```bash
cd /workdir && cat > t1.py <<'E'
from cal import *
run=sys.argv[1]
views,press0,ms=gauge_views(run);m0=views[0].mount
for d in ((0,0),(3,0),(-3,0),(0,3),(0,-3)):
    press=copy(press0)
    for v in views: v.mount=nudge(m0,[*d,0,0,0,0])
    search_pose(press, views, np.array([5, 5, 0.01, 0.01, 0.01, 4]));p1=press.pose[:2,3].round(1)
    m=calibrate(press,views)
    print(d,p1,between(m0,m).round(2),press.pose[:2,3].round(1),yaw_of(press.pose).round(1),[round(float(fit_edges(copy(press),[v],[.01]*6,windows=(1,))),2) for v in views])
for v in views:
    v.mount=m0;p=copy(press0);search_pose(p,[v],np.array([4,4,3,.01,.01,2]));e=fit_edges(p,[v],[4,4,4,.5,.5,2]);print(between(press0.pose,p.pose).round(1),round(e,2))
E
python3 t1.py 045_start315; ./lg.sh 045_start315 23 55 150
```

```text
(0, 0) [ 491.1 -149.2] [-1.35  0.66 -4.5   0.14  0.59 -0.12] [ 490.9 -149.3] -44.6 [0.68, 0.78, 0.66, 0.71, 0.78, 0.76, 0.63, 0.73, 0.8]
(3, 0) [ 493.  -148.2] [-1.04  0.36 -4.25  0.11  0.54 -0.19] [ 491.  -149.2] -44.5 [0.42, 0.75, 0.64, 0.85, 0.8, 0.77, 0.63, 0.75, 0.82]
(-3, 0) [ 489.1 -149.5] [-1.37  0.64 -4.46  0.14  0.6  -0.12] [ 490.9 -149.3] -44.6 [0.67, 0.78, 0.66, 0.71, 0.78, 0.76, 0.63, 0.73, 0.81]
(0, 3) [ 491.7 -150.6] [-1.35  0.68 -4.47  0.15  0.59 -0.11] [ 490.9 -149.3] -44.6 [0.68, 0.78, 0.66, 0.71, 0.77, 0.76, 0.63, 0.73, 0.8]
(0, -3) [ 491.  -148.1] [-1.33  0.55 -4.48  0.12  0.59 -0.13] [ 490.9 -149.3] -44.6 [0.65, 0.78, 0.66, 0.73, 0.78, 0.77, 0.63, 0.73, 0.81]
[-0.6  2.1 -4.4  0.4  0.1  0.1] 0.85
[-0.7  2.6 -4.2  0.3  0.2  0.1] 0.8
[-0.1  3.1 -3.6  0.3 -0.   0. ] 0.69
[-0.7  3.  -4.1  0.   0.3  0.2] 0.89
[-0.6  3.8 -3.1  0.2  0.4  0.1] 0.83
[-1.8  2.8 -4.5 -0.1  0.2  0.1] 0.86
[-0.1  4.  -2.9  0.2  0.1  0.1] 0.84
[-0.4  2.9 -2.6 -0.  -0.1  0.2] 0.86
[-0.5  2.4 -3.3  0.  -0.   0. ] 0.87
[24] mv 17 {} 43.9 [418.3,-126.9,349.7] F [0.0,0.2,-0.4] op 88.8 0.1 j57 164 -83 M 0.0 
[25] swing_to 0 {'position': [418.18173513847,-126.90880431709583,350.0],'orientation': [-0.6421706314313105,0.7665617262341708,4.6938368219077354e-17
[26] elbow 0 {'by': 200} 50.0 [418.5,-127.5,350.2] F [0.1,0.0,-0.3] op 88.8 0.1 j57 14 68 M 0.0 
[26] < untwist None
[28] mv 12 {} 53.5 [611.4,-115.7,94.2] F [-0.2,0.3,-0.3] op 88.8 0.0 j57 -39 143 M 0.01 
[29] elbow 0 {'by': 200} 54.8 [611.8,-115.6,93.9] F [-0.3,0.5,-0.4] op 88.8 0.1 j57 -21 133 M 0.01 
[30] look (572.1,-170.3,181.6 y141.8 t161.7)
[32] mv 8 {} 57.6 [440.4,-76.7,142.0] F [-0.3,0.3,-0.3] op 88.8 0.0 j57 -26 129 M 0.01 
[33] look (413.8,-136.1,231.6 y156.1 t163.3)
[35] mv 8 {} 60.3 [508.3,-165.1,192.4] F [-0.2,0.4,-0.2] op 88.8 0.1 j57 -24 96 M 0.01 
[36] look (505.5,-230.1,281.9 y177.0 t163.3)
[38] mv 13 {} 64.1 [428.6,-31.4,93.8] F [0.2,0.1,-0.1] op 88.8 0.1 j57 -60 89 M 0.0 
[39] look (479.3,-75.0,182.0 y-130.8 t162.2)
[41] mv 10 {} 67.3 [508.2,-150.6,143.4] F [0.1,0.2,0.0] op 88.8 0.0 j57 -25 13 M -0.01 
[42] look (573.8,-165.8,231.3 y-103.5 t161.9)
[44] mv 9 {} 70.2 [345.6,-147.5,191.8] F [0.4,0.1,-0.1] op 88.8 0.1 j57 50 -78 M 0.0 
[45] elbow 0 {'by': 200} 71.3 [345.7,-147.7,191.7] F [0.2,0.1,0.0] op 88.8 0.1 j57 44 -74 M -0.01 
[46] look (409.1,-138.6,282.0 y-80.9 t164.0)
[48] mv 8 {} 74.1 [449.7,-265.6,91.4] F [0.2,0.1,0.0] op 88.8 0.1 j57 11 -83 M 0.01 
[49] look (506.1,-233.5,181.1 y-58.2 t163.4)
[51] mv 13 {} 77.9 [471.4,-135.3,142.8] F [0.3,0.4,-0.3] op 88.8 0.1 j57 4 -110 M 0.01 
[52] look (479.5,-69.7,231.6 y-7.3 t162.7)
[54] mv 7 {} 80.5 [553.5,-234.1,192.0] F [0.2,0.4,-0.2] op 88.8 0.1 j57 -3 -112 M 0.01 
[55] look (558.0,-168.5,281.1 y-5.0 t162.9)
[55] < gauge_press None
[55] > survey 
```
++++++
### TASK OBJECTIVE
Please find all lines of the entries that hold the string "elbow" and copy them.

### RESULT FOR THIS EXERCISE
[26] elbow 0 {'by': 200} 50.0 [418.5,-127.5,350.2] F [0.1,0.0,-0.3] op 88.8 0.1 j57 14 68 M 0.0 
[29] elbow 0 {'by': 200} 54.8 [611.8,-115.6,93.9] F [-0.3,0.5,-0.4] op 88.8 0.1 j57 -21 133 M 0.01 
[45] elbow 0 {'by': 200} 71.3 [345.7,-147.7,191.7] F [0.2,0.1,0.0] op 88.8 0.1 j57 44 -74 M -0.01 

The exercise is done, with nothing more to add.